人間国宝直伝!すべての感情表現は○○を開くことから始まる

 歌舞伎役者で人間国宝の坂東玉三郎さんに、僕は以前、「すべての感情表現は、胸を開くことから始める」と教わったことがあるんだ。胸を開くというのは、自分をオープンにするということ。歌舞伎での演技のことだけではないんだ。自分をオープンにして相手に向き合う。それがあらゆる表現において大切なこと、ということだね。
 だから、発表の前には、胸をぐっと開き、自分をオープンにするという動作をしよう。それだけで、リラックスして感情を表現できるようになるんだ。ステップとして、まず軽く数回ジャンプをして、ハッハッと息を吐く。身体じゅうの酸素入れ替えるようなイメージで。最後にふうっと大きく息をついて胸の前で手を合わせ、「殺されるわけじゃないし、嫌われるわけじゃない」と心のなかで言って、合わせた手を左右にパーンと開く。そのときにぐっと胸を開くんだ。

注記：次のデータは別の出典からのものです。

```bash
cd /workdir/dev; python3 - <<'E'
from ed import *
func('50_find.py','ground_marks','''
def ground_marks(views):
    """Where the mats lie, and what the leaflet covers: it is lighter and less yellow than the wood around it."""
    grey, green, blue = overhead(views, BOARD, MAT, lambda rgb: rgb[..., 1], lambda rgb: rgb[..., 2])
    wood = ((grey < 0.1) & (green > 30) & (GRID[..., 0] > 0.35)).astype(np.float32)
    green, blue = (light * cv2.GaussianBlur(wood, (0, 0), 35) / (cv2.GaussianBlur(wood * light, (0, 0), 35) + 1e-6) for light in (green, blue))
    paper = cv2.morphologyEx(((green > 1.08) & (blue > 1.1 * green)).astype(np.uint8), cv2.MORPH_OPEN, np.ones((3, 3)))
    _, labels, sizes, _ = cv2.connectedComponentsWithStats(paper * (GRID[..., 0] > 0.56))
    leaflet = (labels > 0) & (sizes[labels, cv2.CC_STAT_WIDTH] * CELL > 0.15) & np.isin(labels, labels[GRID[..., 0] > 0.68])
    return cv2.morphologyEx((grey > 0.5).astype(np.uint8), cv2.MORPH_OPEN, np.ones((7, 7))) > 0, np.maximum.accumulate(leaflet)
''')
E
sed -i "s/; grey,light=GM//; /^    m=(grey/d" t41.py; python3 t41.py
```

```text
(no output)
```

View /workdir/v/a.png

 そして聴衆を左右に見て、見渡す。アイドルがコンサートで、左右や二階席に向かって「元気~? 今日はありがとう!」とやるように、端から端までアイコンタクトをするイメージで見渡す。話を始める前、あらかじめ自分が真ん中に立つ前にそれをやっておくんだ。よく「緊張するなら聴衆をかぼちゃだと思え」などと言うけど、僕はそう思う必要はないと思うんだ。どっちみち、人はかぼちゃには見えないからね(笑)。みんなを見渡して、「みんな見てくれているんだ、嬉しいな」と受け止められるくらい、神経を太くしておこう。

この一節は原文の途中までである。